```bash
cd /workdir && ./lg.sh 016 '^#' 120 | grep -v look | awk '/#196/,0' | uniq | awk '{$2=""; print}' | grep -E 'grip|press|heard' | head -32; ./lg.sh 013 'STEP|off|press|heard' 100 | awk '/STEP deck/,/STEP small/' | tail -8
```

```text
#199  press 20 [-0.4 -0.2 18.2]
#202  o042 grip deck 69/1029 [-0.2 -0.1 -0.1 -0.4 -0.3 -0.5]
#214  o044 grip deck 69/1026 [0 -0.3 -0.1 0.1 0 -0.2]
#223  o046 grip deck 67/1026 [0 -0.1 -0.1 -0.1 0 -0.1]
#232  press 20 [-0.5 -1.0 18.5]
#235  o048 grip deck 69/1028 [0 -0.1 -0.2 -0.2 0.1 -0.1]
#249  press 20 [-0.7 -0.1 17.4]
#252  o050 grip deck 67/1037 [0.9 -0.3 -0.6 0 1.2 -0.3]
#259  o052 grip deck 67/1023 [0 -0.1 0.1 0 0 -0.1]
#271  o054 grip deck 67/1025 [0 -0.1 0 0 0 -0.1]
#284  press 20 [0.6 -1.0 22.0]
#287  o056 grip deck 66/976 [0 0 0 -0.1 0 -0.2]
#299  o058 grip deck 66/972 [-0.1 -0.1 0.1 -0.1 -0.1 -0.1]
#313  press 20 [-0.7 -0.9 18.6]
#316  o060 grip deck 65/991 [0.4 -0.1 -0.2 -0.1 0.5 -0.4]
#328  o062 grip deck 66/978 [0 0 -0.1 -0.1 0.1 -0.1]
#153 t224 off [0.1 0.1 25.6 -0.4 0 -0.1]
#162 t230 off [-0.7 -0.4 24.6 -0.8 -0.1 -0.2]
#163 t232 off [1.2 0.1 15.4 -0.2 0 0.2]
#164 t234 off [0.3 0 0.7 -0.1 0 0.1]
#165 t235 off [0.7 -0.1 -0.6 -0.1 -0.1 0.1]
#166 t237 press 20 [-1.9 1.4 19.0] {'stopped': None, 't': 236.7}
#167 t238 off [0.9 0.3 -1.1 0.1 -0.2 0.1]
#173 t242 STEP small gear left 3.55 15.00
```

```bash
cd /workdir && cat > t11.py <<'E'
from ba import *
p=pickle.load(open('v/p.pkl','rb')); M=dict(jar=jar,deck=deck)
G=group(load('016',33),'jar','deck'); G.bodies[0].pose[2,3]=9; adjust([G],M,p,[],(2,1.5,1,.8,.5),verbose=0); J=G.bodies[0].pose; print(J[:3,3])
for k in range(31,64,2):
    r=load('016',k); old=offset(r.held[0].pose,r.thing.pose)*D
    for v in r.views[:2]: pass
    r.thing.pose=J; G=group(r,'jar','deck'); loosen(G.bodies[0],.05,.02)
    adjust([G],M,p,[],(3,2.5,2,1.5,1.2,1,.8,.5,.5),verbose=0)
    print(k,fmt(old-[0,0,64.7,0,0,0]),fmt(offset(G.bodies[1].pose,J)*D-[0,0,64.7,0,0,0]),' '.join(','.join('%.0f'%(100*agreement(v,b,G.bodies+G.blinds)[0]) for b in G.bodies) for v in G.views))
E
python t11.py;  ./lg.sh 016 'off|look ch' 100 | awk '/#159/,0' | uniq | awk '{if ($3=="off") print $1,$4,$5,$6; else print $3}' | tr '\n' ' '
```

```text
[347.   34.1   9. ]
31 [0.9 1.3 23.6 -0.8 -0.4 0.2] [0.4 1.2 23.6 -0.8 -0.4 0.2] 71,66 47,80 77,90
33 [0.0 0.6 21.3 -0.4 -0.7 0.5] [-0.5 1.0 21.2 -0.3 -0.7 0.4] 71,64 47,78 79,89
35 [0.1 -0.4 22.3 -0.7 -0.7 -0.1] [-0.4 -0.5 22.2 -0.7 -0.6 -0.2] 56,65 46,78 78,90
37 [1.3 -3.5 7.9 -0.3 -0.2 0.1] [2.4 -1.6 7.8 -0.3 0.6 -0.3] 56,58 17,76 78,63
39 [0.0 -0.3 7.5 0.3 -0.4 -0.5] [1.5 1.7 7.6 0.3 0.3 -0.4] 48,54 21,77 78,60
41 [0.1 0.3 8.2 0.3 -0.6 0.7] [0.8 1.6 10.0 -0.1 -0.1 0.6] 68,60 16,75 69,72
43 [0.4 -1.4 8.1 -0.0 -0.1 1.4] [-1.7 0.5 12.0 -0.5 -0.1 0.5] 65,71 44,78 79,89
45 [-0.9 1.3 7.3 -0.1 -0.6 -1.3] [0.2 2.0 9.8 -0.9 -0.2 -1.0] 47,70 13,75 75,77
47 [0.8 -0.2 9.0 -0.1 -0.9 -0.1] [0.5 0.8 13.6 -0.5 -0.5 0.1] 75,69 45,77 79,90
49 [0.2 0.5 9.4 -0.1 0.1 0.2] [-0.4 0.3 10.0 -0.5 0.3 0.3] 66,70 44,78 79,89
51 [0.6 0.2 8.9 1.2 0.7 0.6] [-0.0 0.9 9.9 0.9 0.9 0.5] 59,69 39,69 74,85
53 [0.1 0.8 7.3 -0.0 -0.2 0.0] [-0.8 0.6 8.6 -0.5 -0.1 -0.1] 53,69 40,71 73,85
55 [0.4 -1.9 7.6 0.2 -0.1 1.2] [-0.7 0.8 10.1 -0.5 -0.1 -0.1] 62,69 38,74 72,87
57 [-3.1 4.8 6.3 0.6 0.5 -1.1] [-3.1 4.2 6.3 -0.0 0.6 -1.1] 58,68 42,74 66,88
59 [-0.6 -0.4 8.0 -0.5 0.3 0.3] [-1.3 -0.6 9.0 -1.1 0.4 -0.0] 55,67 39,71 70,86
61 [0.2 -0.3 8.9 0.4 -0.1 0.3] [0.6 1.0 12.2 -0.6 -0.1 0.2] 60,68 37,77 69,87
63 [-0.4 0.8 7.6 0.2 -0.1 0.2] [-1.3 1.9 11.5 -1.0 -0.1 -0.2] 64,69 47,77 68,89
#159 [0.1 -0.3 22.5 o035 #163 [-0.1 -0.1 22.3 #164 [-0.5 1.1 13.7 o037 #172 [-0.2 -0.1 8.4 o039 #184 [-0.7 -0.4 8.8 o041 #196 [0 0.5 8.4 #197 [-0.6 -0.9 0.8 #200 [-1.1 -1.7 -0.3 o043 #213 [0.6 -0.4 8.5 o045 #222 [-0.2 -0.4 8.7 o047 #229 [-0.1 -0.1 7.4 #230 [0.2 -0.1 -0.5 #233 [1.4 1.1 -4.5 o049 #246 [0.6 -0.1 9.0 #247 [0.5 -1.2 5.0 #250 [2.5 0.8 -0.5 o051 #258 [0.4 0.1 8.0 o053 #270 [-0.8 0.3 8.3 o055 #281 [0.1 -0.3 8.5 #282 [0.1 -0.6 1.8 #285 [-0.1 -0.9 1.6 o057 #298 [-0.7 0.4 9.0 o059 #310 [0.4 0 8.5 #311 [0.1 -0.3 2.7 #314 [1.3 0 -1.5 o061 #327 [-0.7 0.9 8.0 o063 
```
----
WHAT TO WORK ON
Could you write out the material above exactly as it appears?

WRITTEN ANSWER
```bash
cd /workdir && ./lg.sh 016 '^#' 120 | grep -v look | awk '/#196/,0' | uniq | awk '{$2=""; print}' | grep -E 'grip|press|heard' | head -32; ./lg.sh 013 'STEP|off|press|heard' 100 | awk '/STEP deck/,/STEP small/' | tail -8
```

```text
#199  press 20 [-0.4 -0.2 18.2]
#202  o042 grip deck 69/1029 [-0.2 -0.1 -0.1 -0.4 -0.3 -0.5]
#214  o044 grip deck 69/1026 [0 -0.3 -0.1 0.1 0 -0.2]
#223  o046 grip deck 67/1026 [0 -0.1 -0.1 -0.1 0 -0.1]
#232  press 20 [-0.5 -1.0 18.5]
#235  o048 grip deck 69/1028 [0 -0.1 -0.2 -0.2 0.1 -0.1]
#249  press 20 [-0.7 -0.1 17.4]
#252  o050 grip deck 67/1037 [0.9 -0.3 -0.6 0 1.2 -0.3]
#259  o052 grip deck 67/1023 [0 -0.1 0.1 0 0 -0.1]
#271  o054 grip deck 67/1025 [0 -0.1 0 0 0 -0.1]
#284  press 20 [0.6 -1.0 22.0]
#287  o056 grip deck 66/976 [0 0 0 -0.1 0 -0.2]
#299  o058 grip deck 66/972 [-0.1 -0.1 0.1 -0.1 -0.1 -0.1]
#313  press 20 [-0.7 -0.9 18.6]
#316  o060 grip deck 65/991 [0.4 -0.1 -0.2 -0.1 0.5 -0.4]
#328  o062 grip deck 66/978 [0 0 -0.1 -0.1 0.1 -0.1]
#153 t224 off [0.1 0.1 25.6 -0.4 0 -0.1]
#162 t230 off [-0.7 -0.4 24.6 -0.8 -0.1 -0.2]
#163 t232 off [1.2 0.1 15.4 -0.2 0 0.2]
#164 t234 off [0.3 0 0.7 -0.1 0 0.1]
#165 t235 off [0.7 -0.1 -0.6 -0.1 -0.1 0.1]
#166 t237 press 20 [-1.9 1.4 19.0] {'stopped': None, 't': 236.7}
#167 t238 off [0.9 0.3 -1.1 0.1 -0.2 0.1]
#173 t242 STEP small gear left 3.55 15.00
```

```bash
cd /workdir && cat > t11.py <<'E'
from ba import *
p=pickle.load(open('v/p.pkl','rb')); M=dict(jar=jar,deck=deck)
G=group(load('016',33),'jar','deck'); G.bodies[0].pose[2,3]=9; adjust([G],M,p,[],(2,1.5,1,.8,.5),verbose=0); J=G.bodies[0].pose; print(J[:3,3])
for k in range(31,64,2):
    r=load('016',k); old=offset(r.held[0].pose,r.thing.pose)*D
    for v in r.views[:2]: pass
    r.thing.pose=J; G=group(r,'jar','deck'); loosen(G.bodies[0],.05,.02)
    adjust([G],M,p,[],(3,2.5,2,1.5,1.2,1,.8,.5,.5),verbose=0)
    print(k,fmt(old-[0,0,64.7,0,0,0]),fmt(offset(G.bodies[1].pose,J)*D-[0,0,64.7,0,0,0]),' '.join(','.join('%.0f'%(100*agreement(v,b,G.bodies+G.blinds)[0]) for b in G.bodies) for v in G.views))
E
python t11.py;  ./lg.sh 016 'off|look ch' 100 | awk '/#159/,0' | uniq | awk '{if ($3=="off") print $1,$4,$5,$6; else print $3}' | tr '\n' ' '
```

```text
[347.   34.1   9. ]
31 [0.9 1.3 23.6 -0.8 -0.4 0.2] [0.4 1.2 23.6 -0.8 -0.4 0.2] 71,66 47,80 77,90
33 [0.0 0.6 21.3 -0.4 -0.7 0.5] [-0.5 1.0 21.2 -0.3 -0.7 0.4] 71,64 47,78 79,89
35 [0.1 -0.4 22.3 -0.7 -0.7 -0.1] [-0.4 -0.5 22.2 -0.7 -0.6 -0.2] 56,65 46,78 78,90
37 [1.3 -3.5 7.9 -0.3 -0.2 0.1] [2.4 -1.6 7.8 -0.3 0.6 -0.3] 56,58 17,76 78,63
39 [0.0 -0.3 7.5 0.3 -0.4 -0.5] [1.5 1.7 7.6 0.3 0.3 -0.4] 48,54 21,77 78,60
41 [0.1 0.3 8.2 0.3 -0.6 0.7] [0.8 1.6 10.0 -0.1 -0.1 0.6] 68,60 16,75 69,72
43 [0.4 -1.4 8.1 -0.0 -0.1 1.4] [-1.7 0.5 12.0 -0.5 -0.1 0.5] 65,71 44,78 79,89
45 [-0.9 1.3 7.3 -0.1 -0.6 -1.3] [0.2 2.0 9.8 -0.9 -0.2 -1.0] 47,70 13,75 75,77
47 [0.8 -0.2 9.0 -0.1 -0.9 -0.1] [0.5 0.8 13.6 -0.5 -0.5 0.1] 75,69 45,77 79,90
49 [0.2 0.5 9.4 -0.1 0.1 0.2] [-0.4 0.3 10.0 -0.5 0.3 0.3] 66,70 44,78 79,89
51 [0.6 0.2 8.9 1.2 0.7 0.6] [-0.0 0.9 9.9 0.9 0.9 0.5] 59,69 39,69 74,85
53 [0.1 0.8 7.3 -0.0 -0.2 0.0] [-0.8 0.6 8.6 -0.5 -0.1 -0.1] 53,69 40,71 73,85
55 [0.4 -1.9 7.6 0.2 -0.1 1.2] [-0.7 0.8 10.1 -0.5 -0.1 -0.1] 62,69 38,74 72,87
57 [-3.1 4.8 6.3 0.6 0.5 -1.1] [-3.1 4.2 6.3 -0.0 0.6 -1.1] 58,68 42,74 66,88
59 [-0.6 -0.4 8.0 -0.5 0.3 0.3] [-1.3 -0.6 9.0 -1.1 0.4 -0.0] 55,67 39,71 70,86
61 [0.2 -0.3 8.9 0.4 -0.1 0.3] [0.6 1.0 12.2 -0.6 -0.1 0.2] 60,68 37,77 69,87
63 [-0.4 0.8 7.6 0.2 -0.1 0.2] [-1.3 1.9 11.5 -1.0 -0.1 -0.2] 64,69 47,77 68,89
#159 [0.1 -0.3 22.5 o035 #163 [-0.1 -0.1 22.3 #164 [-0.5 1.1 13.7 o037 #172 [-0.2 -0.1 8.4 o039 #184 [-0.7 -0.4 8.8 o041 #196 [0 0.5 8.4 #197 [-0.6 -0.9 0.8 #200 [-1.1 -1.7 -0.3 o043 #213 [0.6 -0.4 8.5 o045 #222 [-0.2 -0.4 8.7 o047 #229 [-0.1 -0.1 7.4 #230 [0.2 -0.1 -0.5 #233 [1.4 1.1 -4.5 o049 #246 [0.6 -0.1 9.0 #247 [0.5 -1.2 5.0 #250 [2.5 0.8 -0.5 o051 #258 [0.4 0.1 8.0 o053 #270 [-0.8 0.3 8.3 o055 #281 [0.1 -0.3 8.5 #282 [0.1 -0.6 1.8 #285 [-0.1 -0.9 1.6 o057 #298 [-0.7 0.4 9.0 o059 #310 [0.4 0 8.5 #311 [0.1 -0.3 2.7 #314 [1.3 0 -1.5 o061 #327 [-0.7 0.9 8.0 o063 
```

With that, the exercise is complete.